United States District Court, W.D. Virginia, Roanoke Division

April 15, 2019

LEANTHONY T. WINSTON, Plaintiff,
v.
CARL MANNIS, et al., Defendants.

          MEMORANDUM OPINION

          Elizabeth K. Dillon, United States District Judge.

         Plaintiff LeAnthony T. Winston, a Virginia inmate proceeding pro se, filed this civil action pursuant to 42 U.S.C. § 1983, naming Warden Carl Mannis, Sergeant Kirby, and Officer O'Fannon, all staff at Wallens Ridge State Prison (Wallens Ridge), as defendants. Winston alleges that the defendants held him past his release date, denied him access to telephones, grievances, and the courts, and that Warden Mannis failed to correct these and other problems. Defendants filed a motion to dismiss, and the motion is ripe for disposition. After reviewing the pleadings, the court concludes that defendants' motion must be granted.

         I. BACKGROUND

         Winston alleges that upon arriving at Wallens Ridge on February 13, 2018, he was “discriminated against” when the Assistant Warden had Winston placed “in the hole” and all of his privileges removed without a hearing “because of [his] religious beliefs.” The alleged discrimination continued when a unit manager continued to hold Winston in the hole, even after bed space opened up” and people who were approved after him were released before him. Winston claims that he spoke with defendant Warden Mannis about “the issue, ” the fact that he was “acting as [his] own lawyer, ” and how the “restrictions were affecting [his] case.” He also showed Warden Mannis “proof” that he was being “held past his court ordered released date.” Winston states that Warden Mannis gave Winston “one legal call to check on a deadline, but made no move to help [him with his] other issues.” He further alleges that, “despite seeing [Winston] struggling, [Warden Mannis] still made no move to stop the discrimination, ” and that even while “knowing [Winston's] situation, [Warden Mannis] let three weeks pass without providing [Winston] access to the phone, ” which resulted in one of Winston's cases being dismissed. (Compl. 5, Dkt. No. 1.)

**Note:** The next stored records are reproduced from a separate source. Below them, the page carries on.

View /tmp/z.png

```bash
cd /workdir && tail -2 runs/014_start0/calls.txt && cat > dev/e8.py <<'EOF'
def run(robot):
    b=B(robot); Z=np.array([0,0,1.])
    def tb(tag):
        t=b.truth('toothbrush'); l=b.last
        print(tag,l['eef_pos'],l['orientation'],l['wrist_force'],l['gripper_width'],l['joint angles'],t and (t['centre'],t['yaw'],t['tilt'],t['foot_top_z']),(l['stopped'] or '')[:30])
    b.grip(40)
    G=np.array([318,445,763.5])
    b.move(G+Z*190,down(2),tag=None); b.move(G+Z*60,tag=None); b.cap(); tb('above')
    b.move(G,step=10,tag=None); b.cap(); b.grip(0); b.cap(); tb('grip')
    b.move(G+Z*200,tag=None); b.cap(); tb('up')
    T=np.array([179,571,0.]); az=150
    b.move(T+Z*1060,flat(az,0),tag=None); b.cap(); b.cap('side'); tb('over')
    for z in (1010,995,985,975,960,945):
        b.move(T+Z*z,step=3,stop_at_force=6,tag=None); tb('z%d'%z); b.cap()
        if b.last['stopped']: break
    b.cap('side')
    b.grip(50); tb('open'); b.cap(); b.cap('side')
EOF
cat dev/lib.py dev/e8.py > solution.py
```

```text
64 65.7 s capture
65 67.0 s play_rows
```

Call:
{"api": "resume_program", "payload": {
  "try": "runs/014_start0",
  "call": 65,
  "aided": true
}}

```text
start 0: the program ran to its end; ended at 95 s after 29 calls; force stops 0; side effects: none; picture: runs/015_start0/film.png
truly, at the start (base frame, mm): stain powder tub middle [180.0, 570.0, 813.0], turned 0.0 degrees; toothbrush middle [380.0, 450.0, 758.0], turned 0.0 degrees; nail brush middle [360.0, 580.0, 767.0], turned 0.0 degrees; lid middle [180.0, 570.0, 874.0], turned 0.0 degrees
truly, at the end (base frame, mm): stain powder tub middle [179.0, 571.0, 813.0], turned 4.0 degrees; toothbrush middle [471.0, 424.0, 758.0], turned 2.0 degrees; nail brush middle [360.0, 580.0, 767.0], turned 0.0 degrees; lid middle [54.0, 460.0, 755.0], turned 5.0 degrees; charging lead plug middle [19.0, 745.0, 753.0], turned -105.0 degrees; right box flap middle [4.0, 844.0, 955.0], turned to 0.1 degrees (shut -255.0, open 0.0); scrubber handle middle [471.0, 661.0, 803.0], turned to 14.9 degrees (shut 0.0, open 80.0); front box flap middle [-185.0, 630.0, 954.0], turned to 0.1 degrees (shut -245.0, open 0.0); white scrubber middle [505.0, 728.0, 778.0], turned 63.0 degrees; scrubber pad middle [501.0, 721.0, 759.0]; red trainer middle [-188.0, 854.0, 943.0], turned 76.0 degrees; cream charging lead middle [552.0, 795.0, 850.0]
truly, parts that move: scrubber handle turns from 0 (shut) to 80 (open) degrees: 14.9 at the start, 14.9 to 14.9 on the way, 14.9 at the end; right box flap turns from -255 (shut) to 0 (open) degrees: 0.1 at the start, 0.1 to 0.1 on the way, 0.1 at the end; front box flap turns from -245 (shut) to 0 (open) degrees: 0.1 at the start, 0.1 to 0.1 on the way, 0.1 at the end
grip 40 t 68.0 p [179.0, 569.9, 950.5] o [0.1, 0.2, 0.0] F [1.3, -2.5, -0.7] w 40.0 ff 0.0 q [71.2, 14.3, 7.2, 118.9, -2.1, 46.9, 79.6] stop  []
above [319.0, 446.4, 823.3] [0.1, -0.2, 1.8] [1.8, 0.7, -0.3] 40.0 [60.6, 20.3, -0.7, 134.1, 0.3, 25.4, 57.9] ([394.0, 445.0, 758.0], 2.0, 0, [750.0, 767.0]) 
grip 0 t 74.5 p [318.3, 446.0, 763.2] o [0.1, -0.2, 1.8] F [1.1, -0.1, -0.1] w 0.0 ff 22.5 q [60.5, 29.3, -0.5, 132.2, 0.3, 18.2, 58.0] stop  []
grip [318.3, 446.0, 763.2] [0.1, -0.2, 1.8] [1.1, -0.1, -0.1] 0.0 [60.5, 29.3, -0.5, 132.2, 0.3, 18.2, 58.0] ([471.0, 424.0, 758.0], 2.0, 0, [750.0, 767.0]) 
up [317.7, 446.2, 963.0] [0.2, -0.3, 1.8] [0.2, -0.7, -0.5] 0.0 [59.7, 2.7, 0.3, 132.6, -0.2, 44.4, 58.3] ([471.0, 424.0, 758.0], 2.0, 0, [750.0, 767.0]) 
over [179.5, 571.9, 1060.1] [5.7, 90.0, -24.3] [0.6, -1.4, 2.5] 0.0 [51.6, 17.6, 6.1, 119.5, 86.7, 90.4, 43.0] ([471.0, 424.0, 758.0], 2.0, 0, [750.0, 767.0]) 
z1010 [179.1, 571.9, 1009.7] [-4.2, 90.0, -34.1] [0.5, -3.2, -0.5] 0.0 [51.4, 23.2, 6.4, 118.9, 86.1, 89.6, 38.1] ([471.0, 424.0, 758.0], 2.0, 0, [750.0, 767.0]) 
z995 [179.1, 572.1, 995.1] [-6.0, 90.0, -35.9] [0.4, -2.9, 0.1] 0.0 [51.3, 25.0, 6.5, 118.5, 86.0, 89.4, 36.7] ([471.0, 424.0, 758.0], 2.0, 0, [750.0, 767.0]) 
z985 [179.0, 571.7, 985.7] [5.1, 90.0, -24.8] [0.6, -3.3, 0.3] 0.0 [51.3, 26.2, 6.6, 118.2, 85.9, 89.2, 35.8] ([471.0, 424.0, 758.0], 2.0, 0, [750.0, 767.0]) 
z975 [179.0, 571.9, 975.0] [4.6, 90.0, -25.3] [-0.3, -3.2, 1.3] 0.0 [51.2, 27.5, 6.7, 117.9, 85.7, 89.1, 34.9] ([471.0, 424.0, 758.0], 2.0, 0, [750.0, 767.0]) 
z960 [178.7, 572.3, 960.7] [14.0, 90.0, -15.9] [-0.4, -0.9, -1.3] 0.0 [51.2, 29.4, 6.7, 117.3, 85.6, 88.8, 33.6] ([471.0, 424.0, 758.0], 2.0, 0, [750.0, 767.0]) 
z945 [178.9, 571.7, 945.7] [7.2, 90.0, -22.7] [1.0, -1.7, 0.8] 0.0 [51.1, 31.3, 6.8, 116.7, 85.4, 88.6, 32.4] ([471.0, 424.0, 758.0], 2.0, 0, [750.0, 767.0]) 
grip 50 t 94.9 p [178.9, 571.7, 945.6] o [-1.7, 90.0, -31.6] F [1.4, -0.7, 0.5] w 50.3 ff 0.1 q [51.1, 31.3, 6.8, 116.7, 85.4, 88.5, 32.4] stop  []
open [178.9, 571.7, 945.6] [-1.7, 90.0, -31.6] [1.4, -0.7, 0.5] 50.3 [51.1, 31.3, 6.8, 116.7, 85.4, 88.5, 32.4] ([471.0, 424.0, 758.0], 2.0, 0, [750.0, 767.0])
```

         Winston also alleges that on March 11, 2018, after being notified that he had denied Winston telephone privileges for two days while “everybody else” got to use the telephone, defendant Officer O'Fannon denied Winston access to the telephone for a third day in a row. At approximately 3:00 a.m., Winston spoke with defendant Sgt. Kirby “about [his] issue” and requested a grievance. Winston states that Sgt. Kirby “refused” to give him a grievance form. Winston also alleges that he has been denied meals, outside recreation, showers, and the opportunity to clean his cell “for weeks, ” but does not connect these allegations to any of the named defendants or any person. As relief, Winston seeks $250, 000 and an injunction “ordering that prisoners can't be punished for religious issues.” (Id.)

         In response to defendants' motion to dismiss, Winston asserts that he has had “several cases delayed and dismissed.” In support of this assertion, Winston states that “each defendant was notified that [Winston] was acting prose and that [he] had court deadlines, [and] that [he has] to use [his] family to seek counsel and do legal research since [he] wasn't allowed to have the required access to a law library, or assistance of other prisoners.” He also alleges that prisoners are only allowed to use the telephone “after business hours and only twice a month.” (Resp. Opp. Mot. D. 2-3, Dkt. No. 41.)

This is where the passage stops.